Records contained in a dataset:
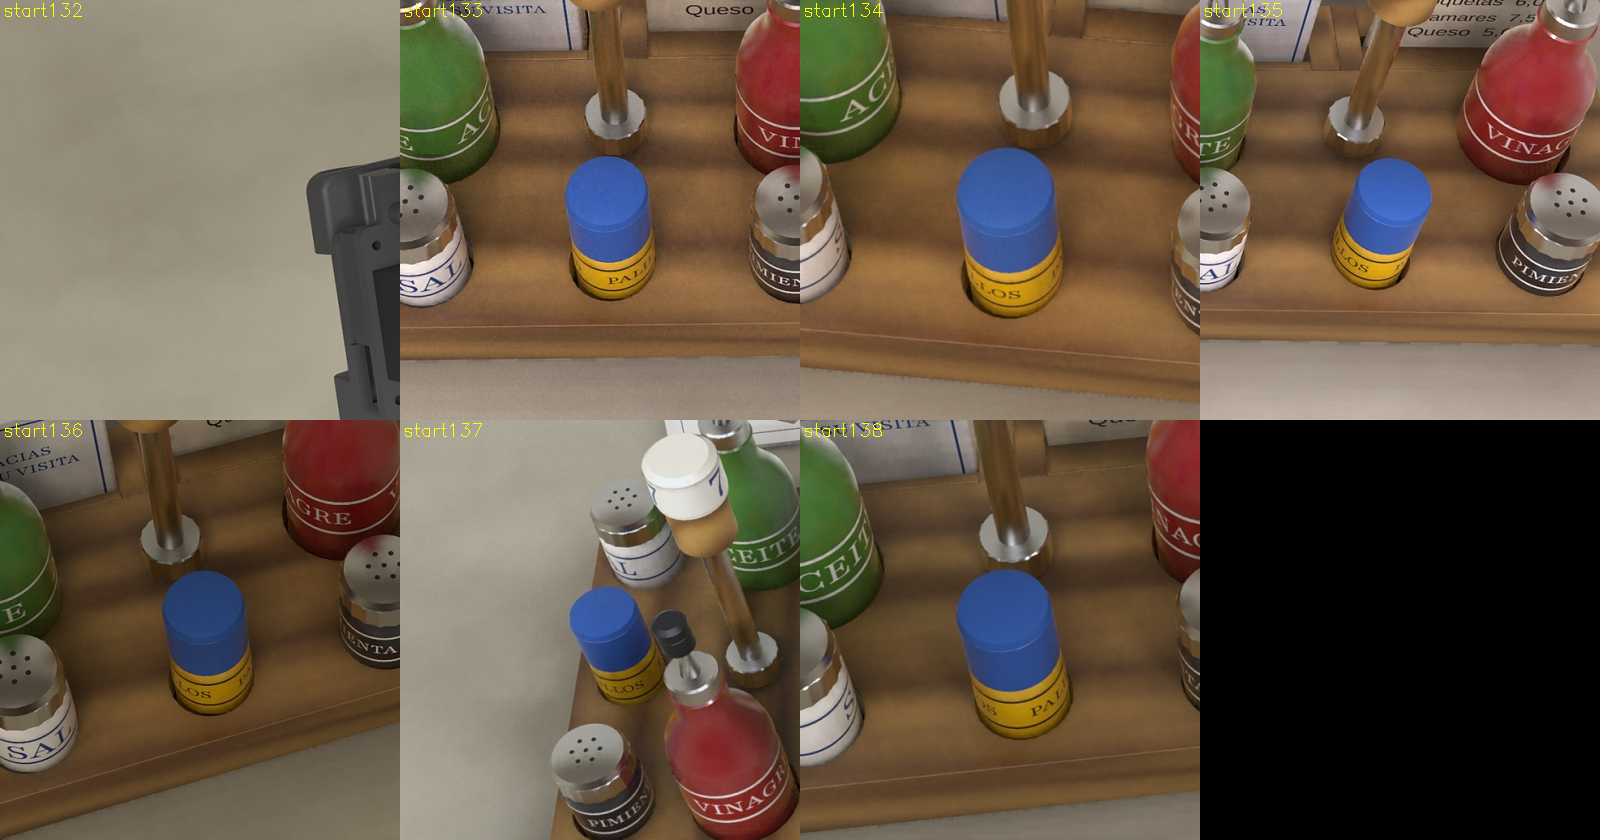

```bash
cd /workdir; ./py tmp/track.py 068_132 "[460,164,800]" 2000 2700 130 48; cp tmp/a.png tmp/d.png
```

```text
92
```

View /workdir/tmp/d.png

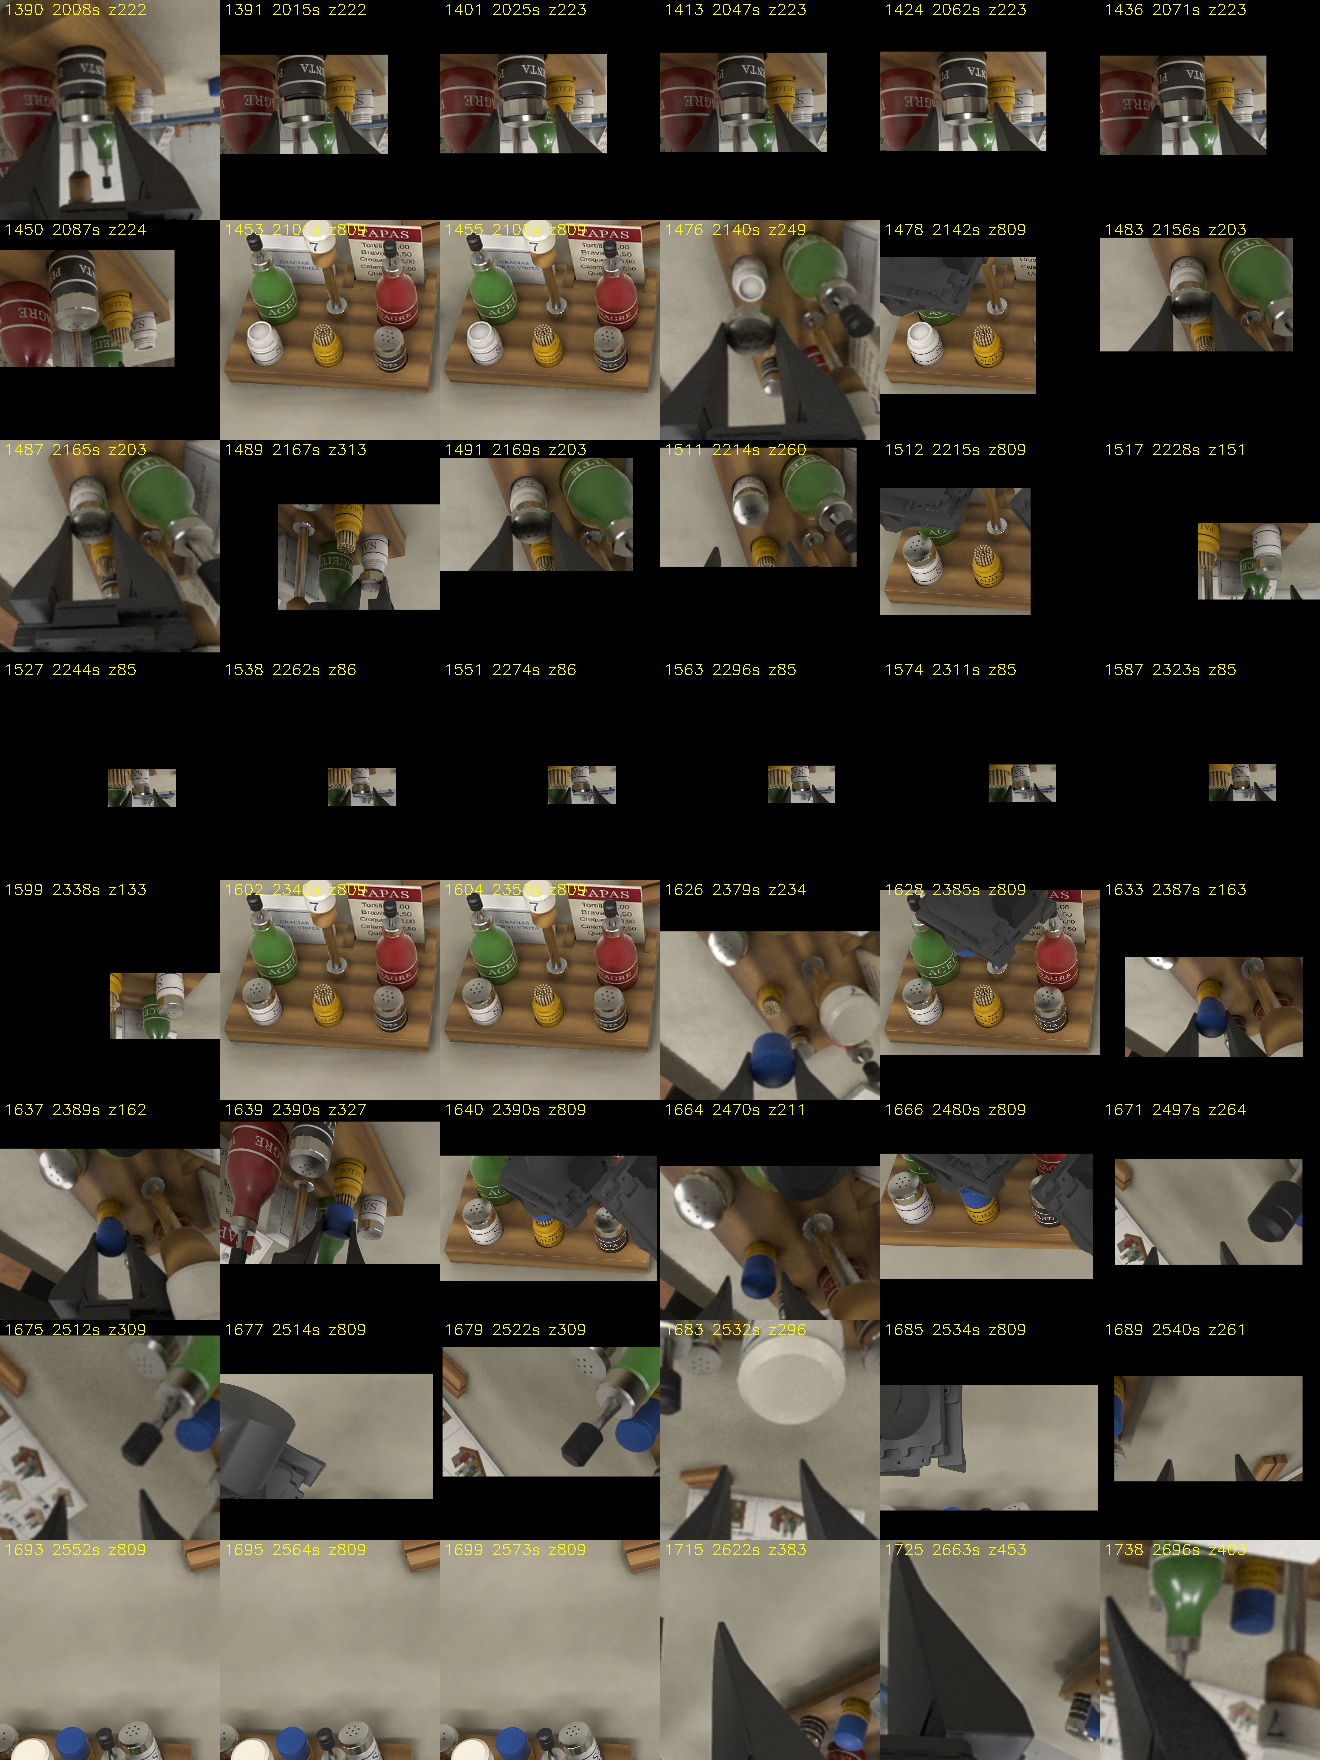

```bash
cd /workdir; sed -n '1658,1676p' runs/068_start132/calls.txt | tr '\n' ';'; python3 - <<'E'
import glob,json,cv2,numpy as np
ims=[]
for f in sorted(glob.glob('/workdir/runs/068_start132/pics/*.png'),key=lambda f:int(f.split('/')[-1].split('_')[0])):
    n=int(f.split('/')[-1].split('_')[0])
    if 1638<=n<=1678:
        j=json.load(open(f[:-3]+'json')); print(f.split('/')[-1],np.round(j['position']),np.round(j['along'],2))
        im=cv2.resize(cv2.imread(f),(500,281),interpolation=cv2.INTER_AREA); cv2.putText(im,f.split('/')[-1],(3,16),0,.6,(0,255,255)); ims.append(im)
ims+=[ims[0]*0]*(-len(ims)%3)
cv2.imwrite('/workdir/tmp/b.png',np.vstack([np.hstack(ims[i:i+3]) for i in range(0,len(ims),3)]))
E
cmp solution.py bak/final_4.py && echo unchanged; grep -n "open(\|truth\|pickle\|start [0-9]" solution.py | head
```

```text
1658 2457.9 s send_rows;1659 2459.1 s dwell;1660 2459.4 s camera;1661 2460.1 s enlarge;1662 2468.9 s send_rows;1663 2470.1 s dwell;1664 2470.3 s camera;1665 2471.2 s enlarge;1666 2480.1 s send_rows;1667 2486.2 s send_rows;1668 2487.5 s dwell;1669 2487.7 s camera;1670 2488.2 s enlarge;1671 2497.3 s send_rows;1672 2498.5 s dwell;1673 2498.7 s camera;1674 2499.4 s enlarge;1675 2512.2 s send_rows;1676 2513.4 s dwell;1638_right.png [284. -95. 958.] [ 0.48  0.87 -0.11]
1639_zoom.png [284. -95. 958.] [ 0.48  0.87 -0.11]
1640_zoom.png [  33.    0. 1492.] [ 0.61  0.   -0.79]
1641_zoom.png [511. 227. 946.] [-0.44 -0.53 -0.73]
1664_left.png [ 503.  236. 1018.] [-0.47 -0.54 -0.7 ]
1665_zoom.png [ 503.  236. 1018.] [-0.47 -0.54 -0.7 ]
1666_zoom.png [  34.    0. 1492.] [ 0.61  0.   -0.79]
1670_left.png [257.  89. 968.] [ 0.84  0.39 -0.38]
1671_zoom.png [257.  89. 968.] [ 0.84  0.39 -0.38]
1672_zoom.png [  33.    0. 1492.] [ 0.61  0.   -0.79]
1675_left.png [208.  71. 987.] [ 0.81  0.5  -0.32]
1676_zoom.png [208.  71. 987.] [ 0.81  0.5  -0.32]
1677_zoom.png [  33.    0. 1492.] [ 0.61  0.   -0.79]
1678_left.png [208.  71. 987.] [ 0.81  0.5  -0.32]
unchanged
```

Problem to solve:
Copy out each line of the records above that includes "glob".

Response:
import glob,json,cv2,numpy as np
for f in sorted(glob.glob('/workdir/runs/068_start132/pics/*.png'),key=lambda f:int(f.split('/')[-1].split('_')[0])):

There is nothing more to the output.